清晨的阳光斜照餐桌,简夏系着碎花围裙在厨房忙碌,煎蛋的滋滋声混着牛奶的热气漫开,冷廷遇坐在桌边,目光胶着在她身上,看她专注地翻动蛋饼,指尖沾了点油渍也浑然不觉,她端着盘子走来时,他自然地接过,指尖不经意擦过她的手背,暖意顺着桌沿蔓延,这一方小小的餐桌,盛着食物的香气,更盛着无需言语的温柔,寻常日子里的烟火气,因彼此的注视而格外动人。
清晨六点半的厨房,空气里还浸着夜风的微凉,冷廷遇靠在餐厅的门框上,睡衣领口松垮地敞着,露出一点锁骨的线条,眼神像被磁石吸住,定定落在流理台前那个忙碌的身影上。
简夏系着一条洗得发白的藏青色围裙,腰间的带子松松系了个结,在她身后晃成温柔的弧度,她正揉着面团,手腕上的银镯子随着动作轻轻碰撞,发出细碎的叮当声,像极了小时候外婆家檐下风铃的声响,阳光透过百叶窗,在餐桌上切出明暗交错的光斑,一半落在她垂落的发梢上,一半落在他光洁的拖鞋上,中间隔着半步的距离,却像隔着一整个温热的晨。
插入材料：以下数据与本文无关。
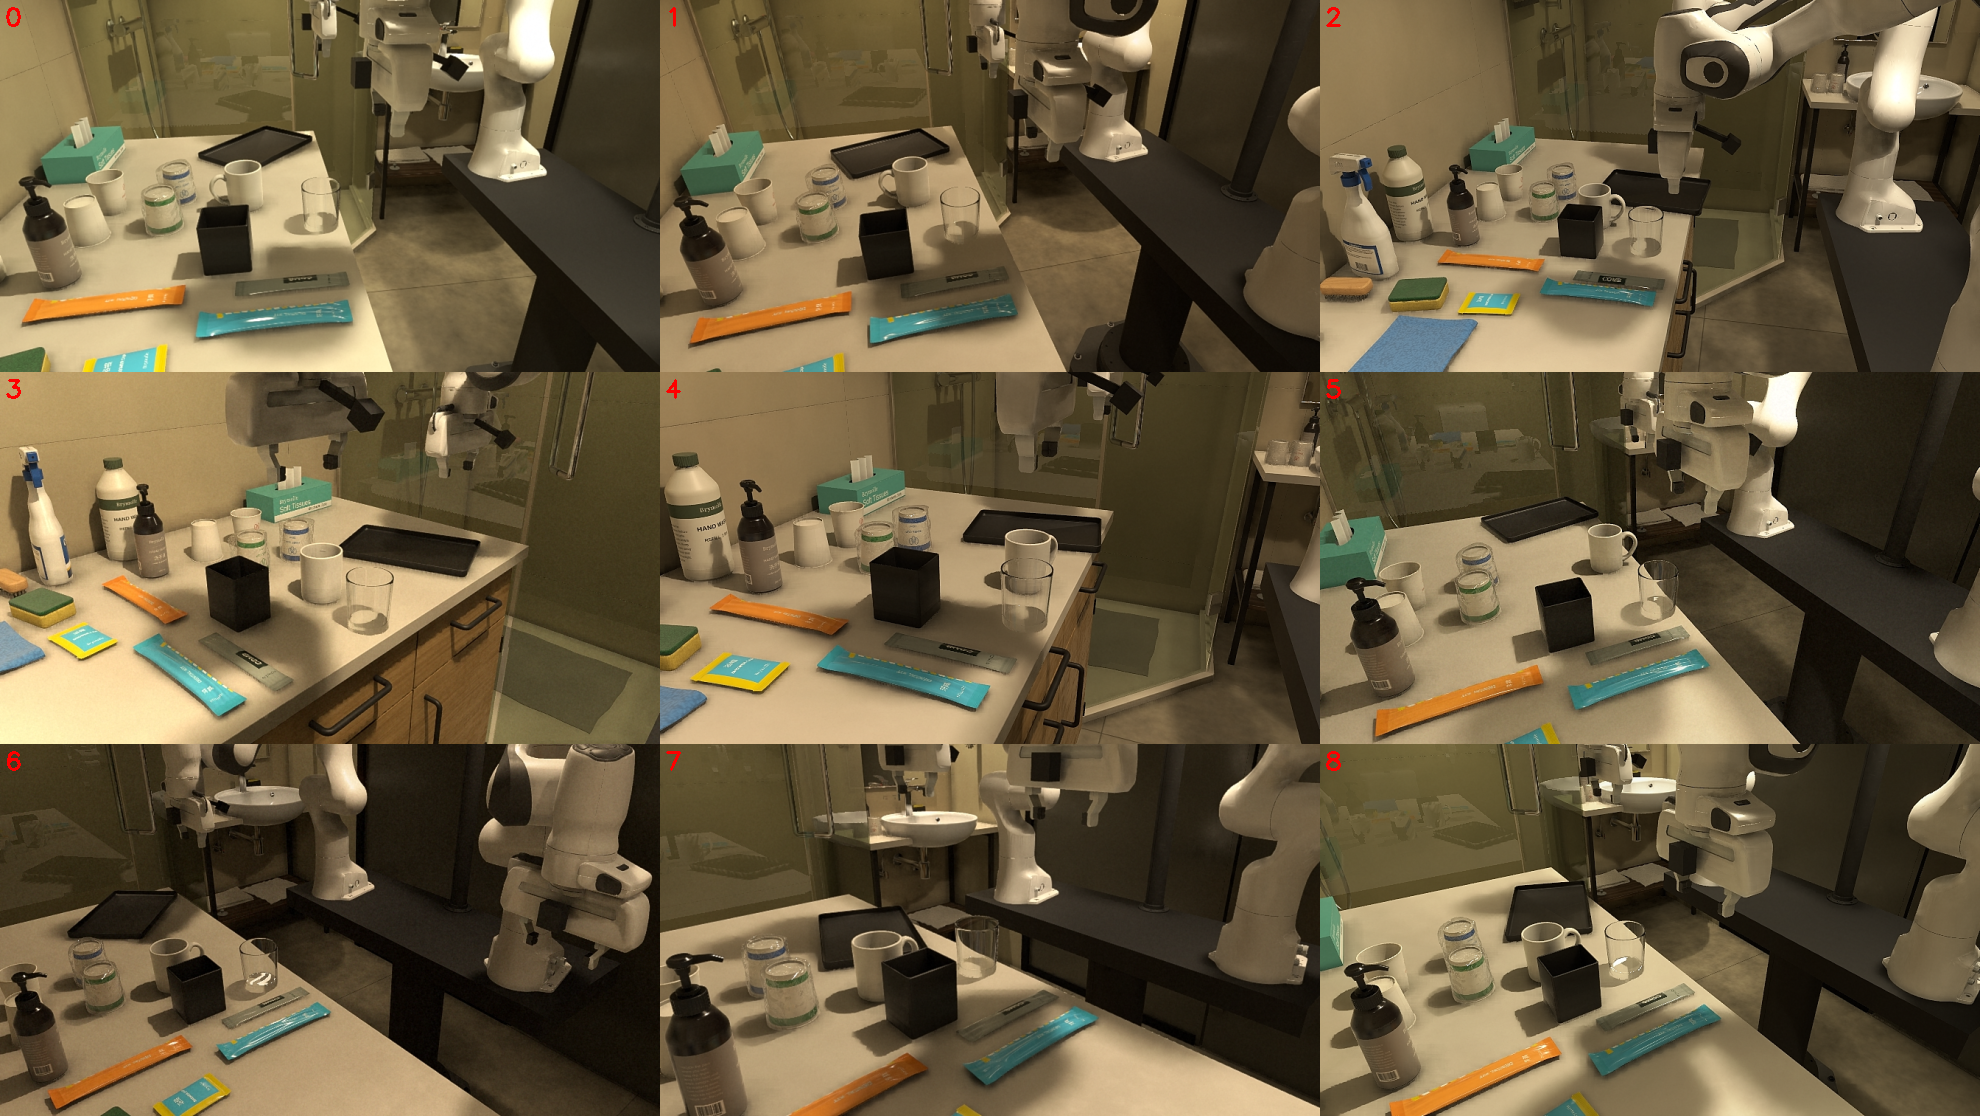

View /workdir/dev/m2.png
“昨天加班,你回来的时候我睡着了。”简夏突然开口,声音带着刚睡醒的沙哑,混着面团发酵的淡淡麦香,她没回头,但手里的动作慢了下来,指尖陷在柔软的面团里,像在捻着某种说不清道不明的情绪。
冷廷遇没说话,只是走进厨房,从她身后接过她手里的筷子,他的手指碰到她的,微凉的指尖让她缩了缩,他却顺势握住,拇指在她手背上轻轻蹭了蹭,像安抚受惊的小动物。“下次给你留盏灯。”他说,声音低沉,带着刚睡醒的哑,像砂纸磨过旧木,却让人心里发暖。
简夏笑了,眼尾弯成月牙,从冰箱里拿出鸡蛋,在碗沿磕开,金黄的蛋液滑入碗中,她用筷子顺时针搅拌,蛋液泛起细密的泡沫,阳光透过蛋液,在她白皙的手背上投下淡金色的光。“记得吗?刚在一起那会儿,你第一次给我做饭,鸡蛋煎糊了,还硬说这是‘焦糖风味’。”她抬头看他,眼里闪着狡黠的光,“我当时全吃完了,说比外面的好吃——其实苦得我差点吐出来。”
冷廷遇也笑了,眼尾挤出细纹,走过去从她手里接过碗。“今天我煎。”他打开燃气灶,蓝色的火苗舔着锅底,油热后,他打了个鸡蛋,蛋白“滋啦”一声在锅里鼓起,边缘焦黄,蛋白像云朵一样蓬松,他撒了点黑胡椒,又把煎好的蛋盛进盘子,推到她面前,“这次没糊。”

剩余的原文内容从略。